- Born: Marco Luciano Loggia January 6, 1979 (age 47) Vizzolo Predabissi (Milan, Italy)
- Citizenship: Italian
- Education: McGill University, Vita-Salute San Raffaele University
- Scientific career
- Fields: Brain Imaging, Pain, Neuroscience

= Marco Loggia =

Neuroscientist

Marco Loggia is a US-based Italian neuroscientist who specializes in brain imaging. He is a professor of Radiology and Anaesthesia at Harvard Medical School, and directs the Pain and Neuroinflammation Imaging Laboratory, located at the Athinoula A. Martinos Center for Biomedical Imaging, Massachusetts General Hospital (MGH). He is also the co-director of the Center of Integrative Pain NeuroImaging (CiPNI) at MGH. He is known for his work on brain mechanisms of pain, especially using functional magnetic resonance imaging (fMRI) and positron emission tomography (PET). He has been a pioneer in the use of Arterial Spin Labeling and second-generation TSPO PET ligands for the study of chronic pain. He is a Section Editor for the journal PAIN, and also serves on the editorial board for the Journal of Pain and Pain Medicine. His work has been highlighted by many media outlets, including Popular Science, New Scientist, Scientific American, ABC News, la Repubblica, Sky TG24, the Harvard Gazette and others.

==Biography==
Loggia was born in Italy, where he obtained a Laurea (a five-year degree equivalent to a B.Sc. plus a M.Sc.) in Experimental Psychology at the Universita’ Vita-Salute San Raffaele (Milan, Italy). In 2008 he was awarded a Ph.D. in Neurological Sciences by McGill University in Montreal, QC (Canada), under the mentorship of Prof. M. Catherine Bushnell. He then held the position of Research Fellow at Harvard Medical School until 2013, when he became faculty at Harvard Medical School and Massachusetts General Hospital.

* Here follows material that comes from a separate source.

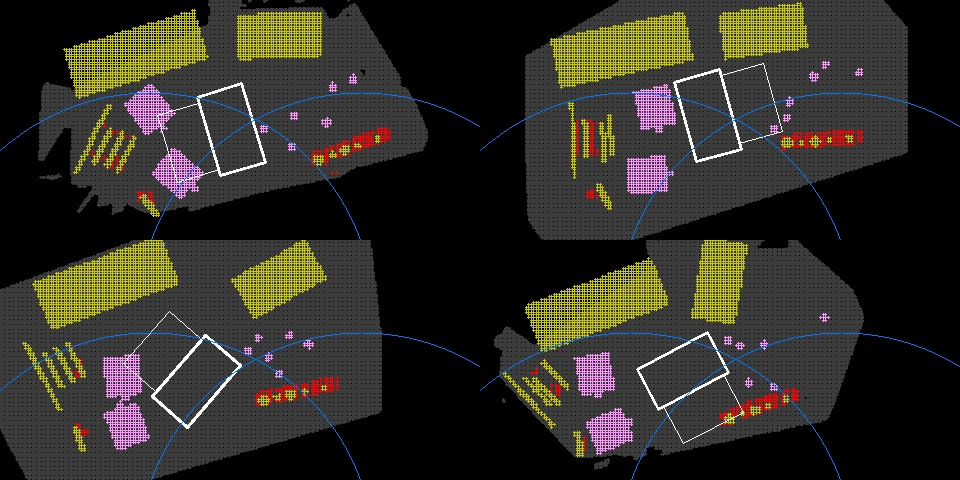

He and his wife Nazma have three children: Gabriele, Suraiya and Naima.

==Awards and recognition==
Loggia is a recipient of the 2013 Early Career Award from the International Association for the Study of Pain (IASP) and the 2016 IASP Ulf Lindblom Young Investigator Award for Clinical Science. He is also the principal investigator of several federal and foundation grants, including from the National Institutes of Health, the Department of Defense, and various foundations. The Harvard Gazette described his work on neuroinflammation in chronic back pain as a "breakthrough on chronic pain." His study of neuroinflammation in fibromyalgia, conducted in collaboration with Karolinska Institutet, was named one of the "Top Ten Cell Science News Stories of 2018" by Technology Networks. In 2021, he was named Distinguished Investigator by the Academy for Radiology & Biomedical Imaging Research.